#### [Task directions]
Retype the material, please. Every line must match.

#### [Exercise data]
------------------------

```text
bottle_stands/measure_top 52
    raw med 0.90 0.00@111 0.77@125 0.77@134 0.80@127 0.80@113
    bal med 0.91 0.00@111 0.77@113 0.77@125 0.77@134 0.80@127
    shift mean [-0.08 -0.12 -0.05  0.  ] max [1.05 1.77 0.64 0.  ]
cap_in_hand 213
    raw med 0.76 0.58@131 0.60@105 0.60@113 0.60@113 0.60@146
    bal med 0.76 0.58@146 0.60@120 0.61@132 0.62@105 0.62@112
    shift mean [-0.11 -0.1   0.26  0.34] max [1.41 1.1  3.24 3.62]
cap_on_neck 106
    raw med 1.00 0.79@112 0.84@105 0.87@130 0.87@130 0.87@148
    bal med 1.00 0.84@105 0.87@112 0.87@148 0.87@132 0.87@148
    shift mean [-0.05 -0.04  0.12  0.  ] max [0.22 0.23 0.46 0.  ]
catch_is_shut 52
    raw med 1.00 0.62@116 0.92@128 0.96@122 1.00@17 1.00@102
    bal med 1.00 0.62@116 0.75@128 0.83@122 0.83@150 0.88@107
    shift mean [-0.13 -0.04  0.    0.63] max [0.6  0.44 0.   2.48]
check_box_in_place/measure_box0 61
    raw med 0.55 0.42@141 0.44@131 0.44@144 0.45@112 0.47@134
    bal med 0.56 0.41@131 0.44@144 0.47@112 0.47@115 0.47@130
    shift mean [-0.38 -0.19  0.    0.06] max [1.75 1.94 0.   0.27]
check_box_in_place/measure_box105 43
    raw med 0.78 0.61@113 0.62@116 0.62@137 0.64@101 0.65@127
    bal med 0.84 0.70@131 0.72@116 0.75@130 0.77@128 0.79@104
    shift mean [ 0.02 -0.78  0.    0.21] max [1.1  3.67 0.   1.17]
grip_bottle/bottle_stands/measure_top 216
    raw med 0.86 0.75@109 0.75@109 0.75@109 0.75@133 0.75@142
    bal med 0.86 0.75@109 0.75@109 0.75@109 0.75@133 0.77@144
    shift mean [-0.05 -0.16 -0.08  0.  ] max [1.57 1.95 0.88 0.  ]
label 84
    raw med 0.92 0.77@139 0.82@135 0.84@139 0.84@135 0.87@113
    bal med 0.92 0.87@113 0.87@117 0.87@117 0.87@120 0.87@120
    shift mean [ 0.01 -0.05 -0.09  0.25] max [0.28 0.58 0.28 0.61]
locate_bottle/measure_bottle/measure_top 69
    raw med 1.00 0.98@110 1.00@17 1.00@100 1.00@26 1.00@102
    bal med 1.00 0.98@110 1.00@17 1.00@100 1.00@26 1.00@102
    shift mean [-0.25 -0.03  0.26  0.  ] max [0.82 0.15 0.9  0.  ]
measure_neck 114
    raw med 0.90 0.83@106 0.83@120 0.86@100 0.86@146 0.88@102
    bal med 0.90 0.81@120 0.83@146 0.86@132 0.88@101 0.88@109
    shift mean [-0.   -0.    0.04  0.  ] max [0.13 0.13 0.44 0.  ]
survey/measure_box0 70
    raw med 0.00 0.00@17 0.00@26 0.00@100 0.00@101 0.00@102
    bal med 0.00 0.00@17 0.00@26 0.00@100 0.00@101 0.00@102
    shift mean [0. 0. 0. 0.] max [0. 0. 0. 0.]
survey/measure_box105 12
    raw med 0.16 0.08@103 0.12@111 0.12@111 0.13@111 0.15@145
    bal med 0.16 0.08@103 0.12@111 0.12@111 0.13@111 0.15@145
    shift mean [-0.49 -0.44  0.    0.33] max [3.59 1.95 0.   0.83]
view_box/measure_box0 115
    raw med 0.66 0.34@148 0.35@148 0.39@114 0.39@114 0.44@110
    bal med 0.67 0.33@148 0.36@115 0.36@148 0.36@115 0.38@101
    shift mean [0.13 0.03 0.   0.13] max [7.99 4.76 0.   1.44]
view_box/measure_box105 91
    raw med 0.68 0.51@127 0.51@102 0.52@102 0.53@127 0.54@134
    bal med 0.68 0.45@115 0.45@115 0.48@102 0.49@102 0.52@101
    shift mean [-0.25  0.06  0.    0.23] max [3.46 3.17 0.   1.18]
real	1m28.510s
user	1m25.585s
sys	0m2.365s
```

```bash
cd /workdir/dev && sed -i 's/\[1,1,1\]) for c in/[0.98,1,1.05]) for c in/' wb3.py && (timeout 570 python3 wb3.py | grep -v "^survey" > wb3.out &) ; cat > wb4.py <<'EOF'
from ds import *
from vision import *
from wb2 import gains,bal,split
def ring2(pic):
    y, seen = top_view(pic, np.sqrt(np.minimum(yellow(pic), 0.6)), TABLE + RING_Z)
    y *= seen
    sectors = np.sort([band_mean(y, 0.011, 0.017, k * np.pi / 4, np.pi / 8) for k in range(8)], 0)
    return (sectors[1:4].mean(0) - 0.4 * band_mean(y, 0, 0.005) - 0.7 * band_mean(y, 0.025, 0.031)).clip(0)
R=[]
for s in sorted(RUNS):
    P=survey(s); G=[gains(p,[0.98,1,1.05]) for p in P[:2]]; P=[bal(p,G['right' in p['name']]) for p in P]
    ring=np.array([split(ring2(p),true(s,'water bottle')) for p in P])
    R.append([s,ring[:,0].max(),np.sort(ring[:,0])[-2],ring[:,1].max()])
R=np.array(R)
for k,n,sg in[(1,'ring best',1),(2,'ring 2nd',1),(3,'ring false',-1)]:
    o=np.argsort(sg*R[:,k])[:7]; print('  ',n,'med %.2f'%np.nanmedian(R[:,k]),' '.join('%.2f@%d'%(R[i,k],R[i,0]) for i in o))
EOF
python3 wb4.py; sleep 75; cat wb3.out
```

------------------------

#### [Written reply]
```text
bottle_stands/measure_top 52
    raw med 0.90 0.00@111 0.77@125 0.77@134 0.80@127 0.80@113
    bal med 0.91 0.00@111 0.77@113 0.77@125 0.77@134 0.80@127
    shift mean [-0.08 -0.12 -0.05  0.  ] max [1.05 1.77 0.64 0.  ]
cap_in_hand 213
    raw med 0.76 0.58@131 0.60@105 0.60@113 0.60@113 0.60@146
    bal med 0.76 0.58@146 0.60@120 0.61@132 0.62@105 0.62@112
    shift mean [-0.11 -0.1   0.26  0.34] max [1.41 1.1  3.24 3.62]
cap_on_neck 106
    raw med 1.00 0.79@112 0.84@105 0.87@130 0.87@130 0.87@148
    bal med 1.00 0.84@105 0.87@112 0.87@148 0.87@132 0.87@148
    shift mean [-0.05 -0.04  0.12  0.  ] max [0.22 0.23 0.46 0.  ]
catch_is_shut 52
    raw med 1.00 0.62@116 0.92@128 0.96@122 1.00@17 1.00@102
    bal med 1.00 0.62@116 0.75@128 0.83@122 0.83@150 0.88@107
    shift mean [-0.13 -0.04  0.    0.63] max [0.6  0.44 0.   2.48]
check_box_in_place/measure_box0 61
    raw med 0.55 0.42@141 0.44@131 0.44@144 0.45@112 0.47@134
    bal med 0.56 0.41@131 0.44@144 0.47@112 0.47@115 0.47@130
    shift mean [-0.38 -0.19  0.    0.06] max [1.75 1.94 0.   0.27]
check_box_in_place/measure_box105 43
    raw med 0.78 0.61@113 0.62@116 0.62@137 0.64@101 0.65@127
    bal med 0.84 0.70@131 0.72@116 0.75@130 0.77@128 0.79@104
    shift mean [ 0.02 -0.78  0.    0.21] max [1.1  3.67 0.   1.17]
grip_bottle/bottle_stands/measure_top 216
    raw med 0.86 0.75@109 0.75@109 0.75@109 0.75@133 0.75@142
    bal med 0.86 0.75@109 0.75@109 0.75@109 0.75@133 0.77@144
    shift mean [-0.05 -0.16 -0.08  0.  ] max [1.57 1.95 0.88 0.  ]
label 84
    raw med 0.92 0.77@139 0.82@135 0.84@139 0.84@135 0.87@113
    bal med 0.92 0.87@113 0.87@117 0.87@117 0.87@120 0.87@120
    shift mean [ 0.01 -0.05 -0.09  0.25] max [0.28 0.58 0.28 0.61]
locate_bottle/measure_bottle/measure_top 69
    raw med 1.00 0.98@110 1.00@17 1.00@100 1.00@26 1.00@102
    bal med 1.00 0.98@110 1.00@17 1.00@100 1.00@26 1.00@102
    shift mean [-0.25 -0.03  0.26  0.  ] max [0.82 0.15 0.9  0.  ]
measure_neck 114
    raw med 0.90 0.83@106 0.83@120 0.86@100 0.86@146 0.88@102
    bal med 0.90 0.81@120 0.83@146 0.86@132 0.88@101 0.88@109
    shift mean [-0.   -0.    0.04  0.  ] max [0.13 0.13 0.44 0.  ]
survey/measure_box0 70
    raw med 0.00 0.00@17 0.00@26 0.00@100 0.00@101 0.00@102
    bal med 0.00 0.00@17 0.00@26 0.00@100 0.00@101 0.00@102
    shift mean [0. 0. 0. 0.] max [0. 0. 0. 0.]
survey/measure_box105 12
    raw med 0.16 0.08@103 0.12@111 0.12@111 0.13@111 0.15@145
    bal med 0.16 0.08@103 0.12@111 0.12@111 0.13@111 0.15@145
    shift mean [-0.49 -0.44  0.    0.33] max [3.59 1.95 0.   0.83]
view_box/measure_box0 115
    raw med 0.66 0.34@148 0.35@148 0.39@114 0.39@114 0.44@110
    bal med 0.67 0.33@148 0.36@115 0.36@148 0.36@115 0.38@101
    shift mean [0.13 0.03 0.   0.13] max [7.99 4.76 0.   1.44]
view_box/measure_box105 91
    raw med 0.68 0.51@127 0.51@102 0.52@102 0.53@127 0.54@134
    bal med 0.68 0.45@115 0.45@115 0.48@102 0.49@102 0.52@101
    shift mean [-0.25  0.06  0.    0.23] max [3.46 3.17 0.   1.18]
real	1m28.510s
user	1m25.585s
sys	0m2.365s
```

```bash
cd /workdir/dev && sed -i 's/\[1,1,1\]) for c in/[0.98,1,1.05]) for c in/' wb3.py && (timeout 570 python3 wb3.py | grep -v "^survey" > wb3.out &) ; cat > wb4.py <<'EOF'
from ds import *
from vision import *
from wb2 import gains,bal,split
def ring2(pic):
    y, seen = top_view(pic, np.sqrt(np.minimum(yellow(pic), 0.6)), TABLE + RING_Z)
    y *= seen
    sectors = np.sort([band_mean(y, 0.011, 0.017, k * np.pi / 4, np.pi / 8) for k in range(8)], 0)
    return (sectors[1:4].mean(0) - 0.4 * band_mean(y, 0, 0.005) - 0.7 * band_mean(y, 0.025, 0.031)).clip(0)
R=[]
for s in sorted(RUNS):
    P=survey(s); G=[gains(p,[0.98,1,1.05]) for p in P[:2]]; P=[bal(p,G['right' in p['name']]) for p in P]
    ring=np.array([split(ring2(p),true(s,'water bottle')) for p in P])
    R.append([s,ring[:,0].max(),np.sort(ring[:,0])[-2],ring[:,1].max()])
R=np.array(R)
for k,n,sg in[(1,'ring best',1),(2,'ring 2nd',1),(3,'ring false',-1)]:
    o=np.argsort(sg*R[:,k])[:7]; print('  ',n,'med %.2f'%np.nanmedian(R[:,k]),' '.join('%.2f@%d'%(R[i,k],R[i,0]) for i in o))
EOF
python3 wb4.py; sleep 75; cat wb3.out
```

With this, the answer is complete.